Now setting my alarm becomes a much bigger issue than it was before; do I put my phone back an hour and set the time I actually need to get up at, or do I leave the time on the phone and set the time an hour later? Now this is where technology tries to fox us. My mobile phone has a gimmick on it which automatically changes the time when the hour goes back! Great -but is it? Would it work? Could I trust this new technology? No, was the answer and so I disabled it, after all, I wasn’t going to chance missing my flight home.

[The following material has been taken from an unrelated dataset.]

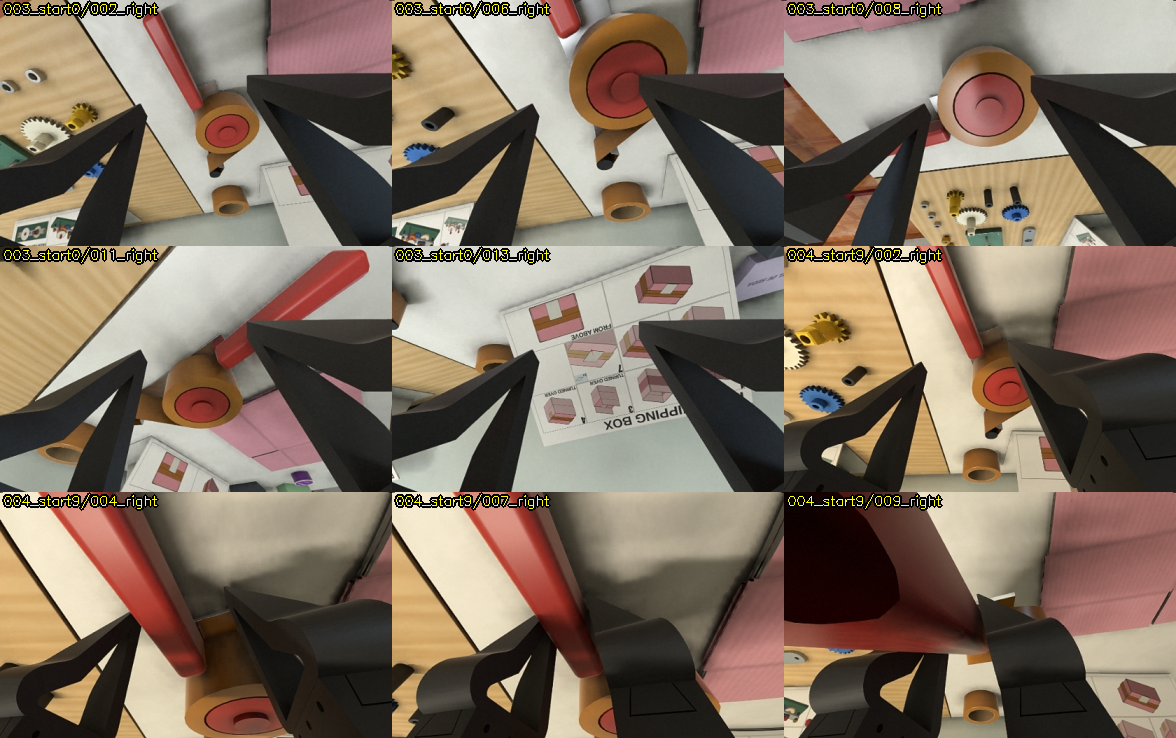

The next morning when I awoke Liz’s alarm was going off but mine wasn’t. It all seemed kind of early and when I checked my phone to see what the problem was I saw that the time had gone back an hour -even though that option was supposed to be disabled! I checked with my Blackberry playbook and it had gone back an hour automatically also. Wait a minute! Had they both gone back automatically or was I an hour early? What time was it? I hated to admit it but Liz’s ancient old slider phone had actually woken us up at the correct time! Anyway, the good thing is that we made it to the airport pretty early and the people at the car hire place seemed to be pretty much on the ball, perhaps because I was bringing their car back safely despite all their horror stories of crashing and uninsured drivers and me not having enough insurance cover and so on. Anyway, I wasn’t expecting efficient service at that time in the morning so consequently we were even earlier than expected at the check in.

Pity about that extra-long wait in the packed departure lounge though! Personally I blame the car hire people.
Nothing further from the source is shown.